Still, creating a network that grows so popular as to remove miners is easier said than done, and some are skeptical that this would lead to the end goal that bitcoin gold advocates desire.

"GPU mining can't prevent centralization. GPU [markets] are controlled by Nvidia and AMD," Zhao Dong, a cryptocurrency trader and investor, argued in response to the plan.

Liao, however, argued the accessibility of the companies' products means the distribution of hashing power might evolve differently.

 

Bitcoin gold's unknowns

Again, though, even project leaders admit many of the details around the hard fork are fuzzy.

Bitcoin gold's pseudonymous lead developer "h4x" said that the project is "still evolving" and details such as exact block height of the hard fork are still up for discussion.

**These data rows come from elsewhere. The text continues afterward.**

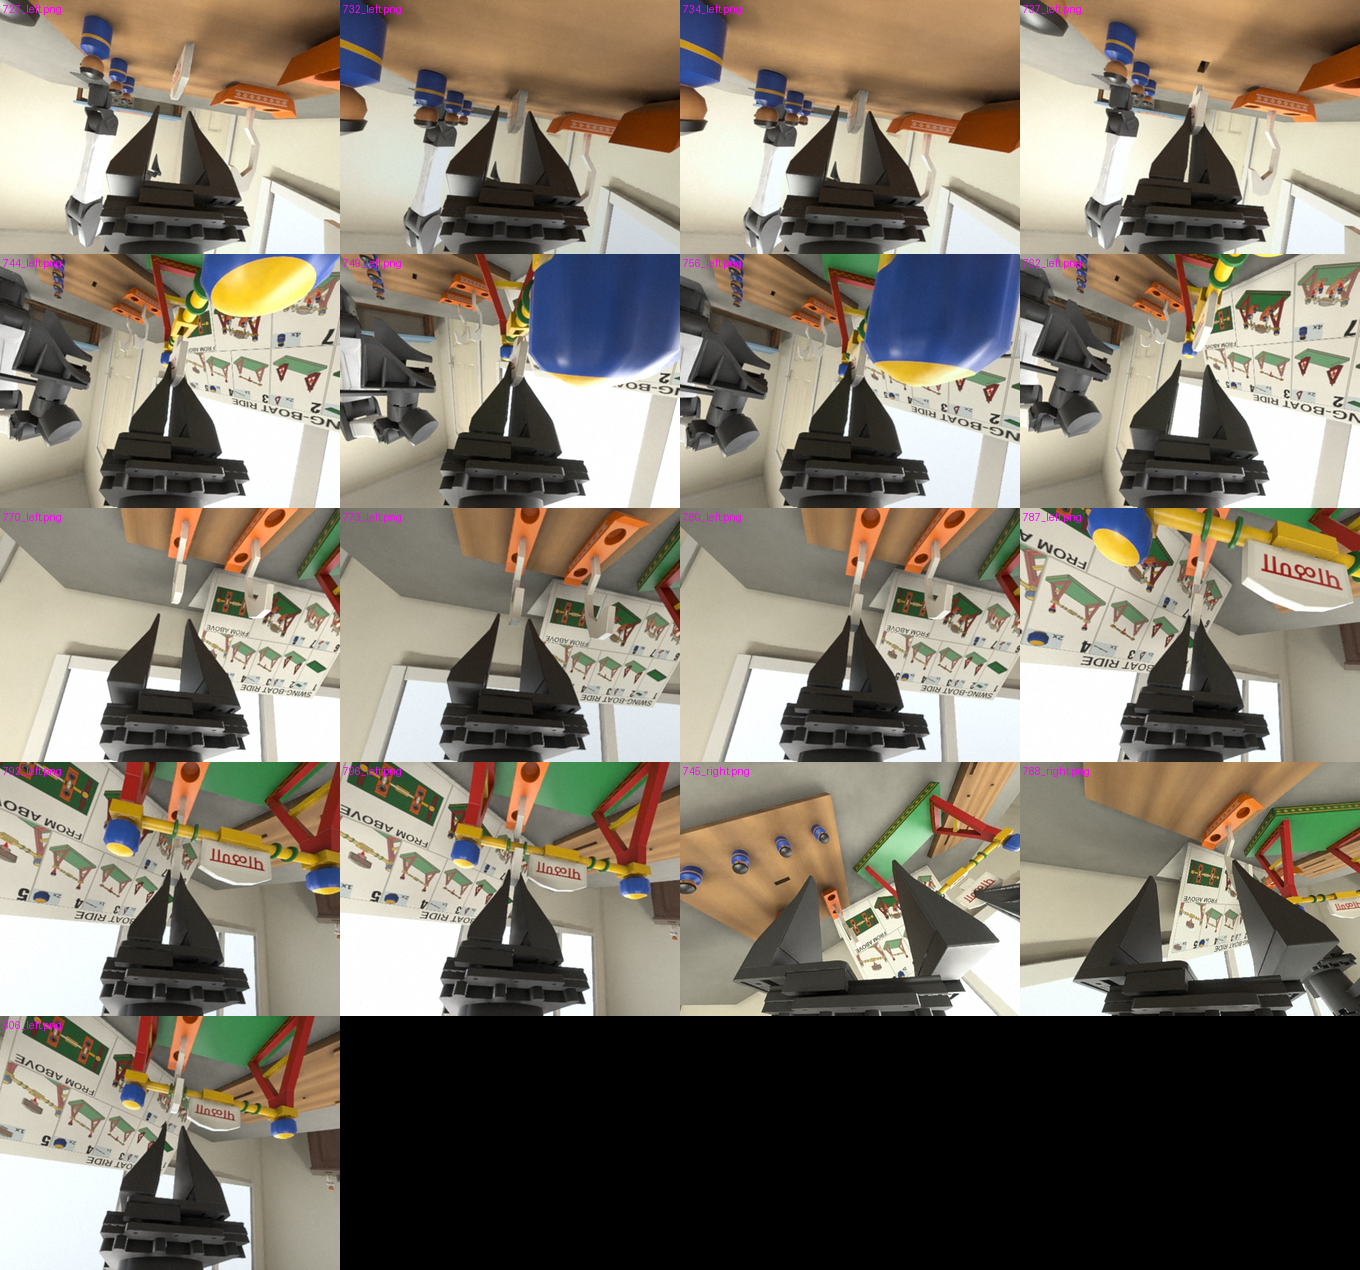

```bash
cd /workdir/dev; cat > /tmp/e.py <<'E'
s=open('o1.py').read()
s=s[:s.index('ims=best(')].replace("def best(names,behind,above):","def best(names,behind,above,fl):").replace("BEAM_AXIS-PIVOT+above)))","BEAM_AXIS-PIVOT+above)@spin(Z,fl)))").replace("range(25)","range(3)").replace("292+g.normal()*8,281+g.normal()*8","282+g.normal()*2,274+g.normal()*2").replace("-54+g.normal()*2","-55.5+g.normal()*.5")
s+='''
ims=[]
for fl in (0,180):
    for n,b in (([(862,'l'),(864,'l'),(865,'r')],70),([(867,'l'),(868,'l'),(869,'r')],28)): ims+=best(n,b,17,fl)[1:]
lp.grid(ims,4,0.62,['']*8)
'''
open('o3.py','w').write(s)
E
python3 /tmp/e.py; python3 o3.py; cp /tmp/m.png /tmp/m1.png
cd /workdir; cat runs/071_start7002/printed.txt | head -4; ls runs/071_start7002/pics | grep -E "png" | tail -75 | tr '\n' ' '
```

According to the original website text, bitcoin gold was even planning an initial coin offering (ICO) by which 1 percent of the bitcoin gold coins would go to the developer team, but these details have since been removed.

One thing is clear though about the funding: because of the nature of the split, every bitcoin user at the time will have an equal amount of bitcoin gold associated with their private key.

"It is a minimalist fork of the Bitcoin Core codebase in the spirit of litecoin – only a few conservative modifications," said h4x.

H4x went on to describe bitcoin gold in more abstract biological terms, arguing that it tests how well hard forks work and if they benefit the ecosystem.

He said:

"Organisms derive benefits from creating offspring. With bitcoin gold we are conducting an experiment to see if that principle holds true in the world of blockchains."

And this sentiment is largely in line with developers who have predicted that more bitcoin forks similar to bitcoin cash will come forth in the future.

After bitcoin cash forked earlier this summer, for example, Lightning Network developer Tadge Dryja argued that more forks would spring up, but for another reason: money.

With bitcoin gold in the works and another hard fork slated for November, it seems that prediction is slowly becoming reality.